"A principal may be expected to take pride in his dealings with other principals, in his expertise in some special field, or in macroscopic evidence of the results of his work, such as sales volume, cases successfully handled, etc. He is less likely to be motivated by the development of supporting skills, such a learning the intricacies of his firm's computing system. This may be contrasted with the pride a secretary might take in such skills as typing, shorthand, or filing. Furthermore, a principal will devote less time to the exercise of such skills."
“The term "principal" will denote a person who works in an office and whose productivity is, or could be, substantially enhanced by secretarial support. Principals' roles include manager, administrator, and professional; and they are found in all major industries, in government, and in education, law, and medicine. [...] The productivity of many principals is difficult to measure. We shall not deal explicitly with this problem.”
Someone whose output is hard to directly measure? How does this differ from other indirect job roles?
Without bitsavers, a large part of computing history would be lost. This is about one of the highly relevant developments in the history of personal computing - the commercialization of the graphical user interface. Thanks for posting this!

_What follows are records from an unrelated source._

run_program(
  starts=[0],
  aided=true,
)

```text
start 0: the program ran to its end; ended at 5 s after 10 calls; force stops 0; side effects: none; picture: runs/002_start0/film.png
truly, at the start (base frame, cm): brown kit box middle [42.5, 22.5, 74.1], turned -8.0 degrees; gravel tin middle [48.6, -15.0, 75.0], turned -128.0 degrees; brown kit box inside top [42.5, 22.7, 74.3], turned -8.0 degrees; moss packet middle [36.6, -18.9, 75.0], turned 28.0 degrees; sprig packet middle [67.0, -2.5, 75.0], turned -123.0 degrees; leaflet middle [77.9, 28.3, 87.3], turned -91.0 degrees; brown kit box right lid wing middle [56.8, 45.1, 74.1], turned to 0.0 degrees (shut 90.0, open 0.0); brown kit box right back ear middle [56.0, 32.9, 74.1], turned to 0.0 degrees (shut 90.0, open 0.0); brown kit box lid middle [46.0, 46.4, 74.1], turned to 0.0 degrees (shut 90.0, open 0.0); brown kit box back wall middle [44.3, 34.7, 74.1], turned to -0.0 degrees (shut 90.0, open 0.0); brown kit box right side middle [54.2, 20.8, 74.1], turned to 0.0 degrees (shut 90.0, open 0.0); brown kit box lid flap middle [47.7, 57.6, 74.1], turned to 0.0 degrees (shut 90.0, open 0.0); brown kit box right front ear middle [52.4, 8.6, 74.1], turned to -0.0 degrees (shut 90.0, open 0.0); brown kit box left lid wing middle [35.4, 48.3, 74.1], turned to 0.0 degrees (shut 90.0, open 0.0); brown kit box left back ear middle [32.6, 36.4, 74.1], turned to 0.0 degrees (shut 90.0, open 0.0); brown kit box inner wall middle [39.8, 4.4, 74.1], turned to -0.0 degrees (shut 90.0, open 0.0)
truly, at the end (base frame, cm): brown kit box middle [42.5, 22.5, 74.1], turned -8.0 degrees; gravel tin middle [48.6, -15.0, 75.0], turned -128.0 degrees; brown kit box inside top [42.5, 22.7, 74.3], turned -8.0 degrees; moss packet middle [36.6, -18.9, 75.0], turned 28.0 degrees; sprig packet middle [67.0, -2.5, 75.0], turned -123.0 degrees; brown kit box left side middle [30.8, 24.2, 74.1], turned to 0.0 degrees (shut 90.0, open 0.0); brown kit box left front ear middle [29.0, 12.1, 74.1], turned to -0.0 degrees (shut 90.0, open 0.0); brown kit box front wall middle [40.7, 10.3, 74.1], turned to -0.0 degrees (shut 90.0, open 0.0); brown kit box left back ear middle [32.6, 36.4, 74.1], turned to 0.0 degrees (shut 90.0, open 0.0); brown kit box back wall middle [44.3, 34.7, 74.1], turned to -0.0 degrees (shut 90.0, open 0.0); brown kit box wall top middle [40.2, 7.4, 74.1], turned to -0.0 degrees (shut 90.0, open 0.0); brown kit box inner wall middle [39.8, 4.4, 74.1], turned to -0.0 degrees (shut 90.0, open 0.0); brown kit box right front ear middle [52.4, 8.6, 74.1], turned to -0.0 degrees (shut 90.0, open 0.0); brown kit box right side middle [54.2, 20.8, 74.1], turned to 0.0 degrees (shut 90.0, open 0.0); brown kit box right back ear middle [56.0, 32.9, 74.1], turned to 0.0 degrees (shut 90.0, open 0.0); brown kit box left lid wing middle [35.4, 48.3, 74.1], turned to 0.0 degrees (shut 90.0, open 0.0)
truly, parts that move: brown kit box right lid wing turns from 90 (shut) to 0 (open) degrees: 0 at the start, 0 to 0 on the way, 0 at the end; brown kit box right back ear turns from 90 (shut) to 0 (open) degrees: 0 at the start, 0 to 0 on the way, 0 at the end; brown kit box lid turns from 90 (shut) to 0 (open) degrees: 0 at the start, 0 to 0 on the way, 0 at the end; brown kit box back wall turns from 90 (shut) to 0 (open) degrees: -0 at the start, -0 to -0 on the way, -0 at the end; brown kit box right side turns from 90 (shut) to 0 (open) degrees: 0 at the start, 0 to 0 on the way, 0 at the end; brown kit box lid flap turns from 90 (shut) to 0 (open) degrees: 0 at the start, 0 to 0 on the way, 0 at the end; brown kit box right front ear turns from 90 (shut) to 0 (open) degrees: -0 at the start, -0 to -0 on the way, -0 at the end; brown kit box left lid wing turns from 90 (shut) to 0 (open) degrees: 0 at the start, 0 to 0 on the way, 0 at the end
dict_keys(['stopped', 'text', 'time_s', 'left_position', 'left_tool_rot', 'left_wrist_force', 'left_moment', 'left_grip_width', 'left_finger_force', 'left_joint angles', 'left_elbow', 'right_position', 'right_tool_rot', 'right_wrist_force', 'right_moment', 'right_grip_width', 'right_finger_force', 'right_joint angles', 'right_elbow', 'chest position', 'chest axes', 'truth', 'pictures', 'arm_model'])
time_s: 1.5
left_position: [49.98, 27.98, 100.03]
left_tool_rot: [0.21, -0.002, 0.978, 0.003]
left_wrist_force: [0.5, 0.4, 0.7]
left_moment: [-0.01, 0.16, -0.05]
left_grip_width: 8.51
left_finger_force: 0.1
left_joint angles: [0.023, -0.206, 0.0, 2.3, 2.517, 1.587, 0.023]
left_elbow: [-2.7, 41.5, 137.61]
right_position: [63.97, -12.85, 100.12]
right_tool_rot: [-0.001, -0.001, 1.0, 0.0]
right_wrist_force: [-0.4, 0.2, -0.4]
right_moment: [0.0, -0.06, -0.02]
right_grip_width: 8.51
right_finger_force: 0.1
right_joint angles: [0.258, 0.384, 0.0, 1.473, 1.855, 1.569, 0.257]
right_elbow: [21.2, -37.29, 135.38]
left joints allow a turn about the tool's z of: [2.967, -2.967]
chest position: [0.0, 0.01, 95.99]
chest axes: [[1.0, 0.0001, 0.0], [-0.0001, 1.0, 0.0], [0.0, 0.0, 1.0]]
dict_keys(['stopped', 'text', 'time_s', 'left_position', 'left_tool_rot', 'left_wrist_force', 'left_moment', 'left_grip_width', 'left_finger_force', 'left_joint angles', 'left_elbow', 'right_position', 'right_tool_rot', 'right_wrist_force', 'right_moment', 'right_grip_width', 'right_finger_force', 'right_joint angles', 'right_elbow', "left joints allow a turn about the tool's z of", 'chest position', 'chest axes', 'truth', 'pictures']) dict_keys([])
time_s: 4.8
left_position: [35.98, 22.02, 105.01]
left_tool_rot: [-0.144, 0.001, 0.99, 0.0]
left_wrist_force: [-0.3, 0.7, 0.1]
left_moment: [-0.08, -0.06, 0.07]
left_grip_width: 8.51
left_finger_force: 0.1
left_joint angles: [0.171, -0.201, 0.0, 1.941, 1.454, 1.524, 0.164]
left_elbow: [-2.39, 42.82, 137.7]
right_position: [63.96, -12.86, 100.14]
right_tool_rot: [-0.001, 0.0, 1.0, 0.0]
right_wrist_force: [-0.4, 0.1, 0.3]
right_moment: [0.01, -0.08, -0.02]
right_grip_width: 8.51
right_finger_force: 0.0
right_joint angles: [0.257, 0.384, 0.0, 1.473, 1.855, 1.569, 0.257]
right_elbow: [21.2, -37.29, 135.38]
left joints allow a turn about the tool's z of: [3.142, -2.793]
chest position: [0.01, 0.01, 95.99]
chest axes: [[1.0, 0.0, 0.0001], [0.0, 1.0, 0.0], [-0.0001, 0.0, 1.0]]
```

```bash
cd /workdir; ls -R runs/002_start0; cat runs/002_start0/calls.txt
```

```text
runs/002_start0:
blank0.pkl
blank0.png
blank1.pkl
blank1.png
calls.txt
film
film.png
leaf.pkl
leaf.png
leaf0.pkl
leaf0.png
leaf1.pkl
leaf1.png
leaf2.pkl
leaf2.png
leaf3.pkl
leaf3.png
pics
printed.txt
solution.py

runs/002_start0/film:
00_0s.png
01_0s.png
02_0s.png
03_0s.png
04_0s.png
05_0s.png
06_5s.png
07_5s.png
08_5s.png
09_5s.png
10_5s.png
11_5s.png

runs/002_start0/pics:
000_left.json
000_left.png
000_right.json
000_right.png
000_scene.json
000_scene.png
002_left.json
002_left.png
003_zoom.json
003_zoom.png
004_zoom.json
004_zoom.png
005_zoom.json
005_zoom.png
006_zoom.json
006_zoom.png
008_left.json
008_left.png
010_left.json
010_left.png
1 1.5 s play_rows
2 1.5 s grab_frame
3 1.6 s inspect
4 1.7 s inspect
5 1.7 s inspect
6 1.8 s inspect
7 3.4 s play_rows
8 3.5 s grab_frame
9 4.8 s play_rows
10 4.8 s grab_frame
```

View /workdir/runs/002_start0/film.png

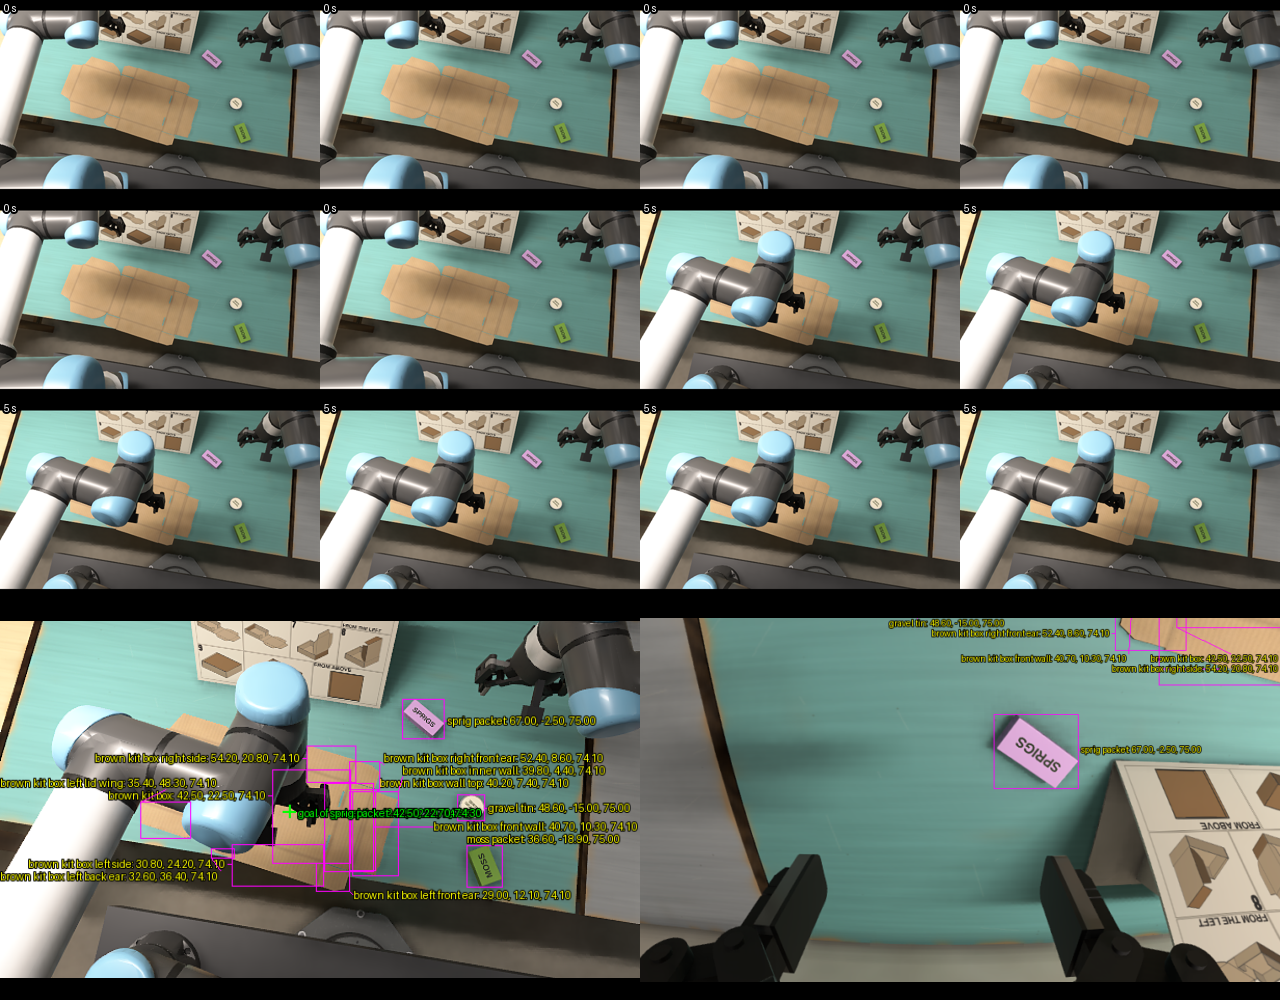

It was an influence on the use of icons in the Lisa UI, referenced by the other papers in the same directory. Note the original comment was the commercialization of the graphical UI. This paper was also before the release of the Xerox Star in 1981
Smalltalk-80 on Alto had no icons, or desktop metaphor. We didn't get that until the Star (Xerox Dandelion) and the Lisa.
I had always assumed the Lisa folks took that from the Star, but seeing this paper I'm wondering if that assumption is not fully correct.
The Alto was a beautiful machine, but the software that ran on it doesn't bear a lot of resemblance to a Mac or Lisa or even the Star. Fire up the classic Smalltalk-80 interface on Squeak and you'll see what I mean. It's a brilliant system, but in the end it's an IDE written in Smalltalk for writing more Smalltalk programs. There's not a lot of "end user" there. Other software that ran on the Alto wasn't much different.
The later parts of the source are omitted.